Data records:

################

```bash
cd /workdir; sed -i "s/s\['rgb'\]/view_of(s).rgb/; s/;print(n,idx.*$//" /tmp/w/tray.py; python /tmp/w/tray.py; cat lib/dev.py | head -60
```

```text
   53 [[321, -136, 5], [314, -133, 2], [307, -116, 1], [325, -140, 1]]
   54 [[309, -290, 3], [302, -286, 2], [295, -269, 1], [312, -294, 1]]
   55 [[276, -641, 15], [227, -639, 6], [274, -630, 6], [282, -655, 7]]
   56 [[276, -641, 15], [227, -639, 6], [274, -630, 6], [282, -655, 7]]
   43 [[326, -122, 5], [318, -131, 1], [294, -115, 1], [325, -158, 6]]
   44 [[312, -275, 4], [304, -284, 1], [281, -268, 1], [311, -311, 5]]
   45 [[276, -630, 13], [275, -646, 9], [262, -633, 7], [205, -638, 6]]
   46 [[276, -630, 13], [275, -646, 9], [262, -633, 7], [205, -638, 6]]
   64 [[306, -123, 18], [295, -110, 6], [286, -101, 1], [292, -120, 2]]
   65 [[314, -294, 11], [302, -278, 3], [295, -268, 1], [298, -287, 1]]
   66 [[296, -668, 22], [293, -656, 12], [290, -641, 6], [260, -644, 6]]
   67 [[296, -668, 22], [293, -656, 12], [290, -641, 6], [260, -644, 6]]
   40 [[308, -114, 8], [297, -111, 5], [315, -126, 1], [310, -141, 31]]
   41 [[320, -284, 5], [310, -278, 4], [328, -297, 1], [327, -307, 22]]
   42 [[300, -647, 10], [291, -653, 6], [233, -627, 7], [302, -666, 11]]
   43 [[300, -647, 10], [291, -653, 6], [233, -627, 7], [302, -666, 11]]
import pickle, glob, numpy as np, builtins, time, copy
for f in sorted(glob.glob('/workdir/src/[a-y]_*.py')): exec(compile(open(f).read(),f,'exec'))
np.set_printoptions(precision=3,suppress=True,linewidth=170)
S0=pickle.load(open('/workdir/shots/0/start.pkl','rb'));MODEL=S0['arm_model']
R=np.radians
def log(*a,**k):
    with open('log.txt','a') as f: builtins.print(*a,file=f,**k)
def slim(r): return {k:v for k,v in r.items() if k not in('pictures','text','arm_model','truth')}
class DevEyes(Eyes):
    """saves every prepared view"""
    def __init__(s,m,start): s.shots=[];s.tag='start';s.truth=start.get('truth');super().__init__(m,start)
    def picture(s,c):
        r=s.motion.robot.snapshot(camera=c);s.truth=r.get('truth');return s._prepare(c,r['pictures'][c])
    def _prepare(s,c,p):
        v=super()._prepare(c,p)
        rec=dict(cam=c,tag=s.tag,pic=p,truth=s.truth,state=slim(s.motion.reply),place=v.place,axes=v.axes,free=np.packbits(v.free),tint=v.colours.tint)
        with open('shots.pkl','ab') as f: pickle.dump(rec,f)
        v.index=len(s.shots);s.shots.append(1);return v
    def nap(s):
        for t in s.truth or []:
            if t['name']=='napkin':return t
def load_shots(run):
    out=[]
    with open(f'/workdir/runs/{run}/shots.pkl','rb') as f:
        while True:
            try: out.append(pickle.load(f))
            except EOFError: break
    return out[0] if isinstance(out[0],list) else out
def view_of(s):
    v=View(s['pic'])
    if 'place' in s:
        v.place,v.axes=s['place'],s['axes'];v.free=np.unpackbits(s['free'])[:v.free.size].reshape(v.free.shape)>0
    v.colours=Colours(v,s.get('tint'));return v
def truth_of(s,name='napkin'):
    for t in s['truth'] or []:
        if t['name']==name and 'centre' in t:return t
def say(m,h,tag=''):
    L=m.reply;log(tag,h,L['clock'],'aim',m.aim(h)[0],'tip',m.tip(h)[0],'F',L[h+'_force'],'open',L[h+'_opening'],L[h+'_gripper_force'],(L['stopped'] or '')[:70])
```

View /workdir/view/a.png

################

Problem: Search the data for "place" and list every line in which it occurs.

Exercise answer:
        rec=dict(cam=c,tag=s.tag,pic=p,truth=s.truth,state=slim(s.motion.reply),place=v.place,axes=v.axes,free=np.packbits(v.free),tint=v.colours.tint)
    if 'place' in s:
        v.place,v.axes=s['place'],s['axes'];v.free=np.unpackbits(s['free'])[:v.free.size].reshape(v.free.shape)>0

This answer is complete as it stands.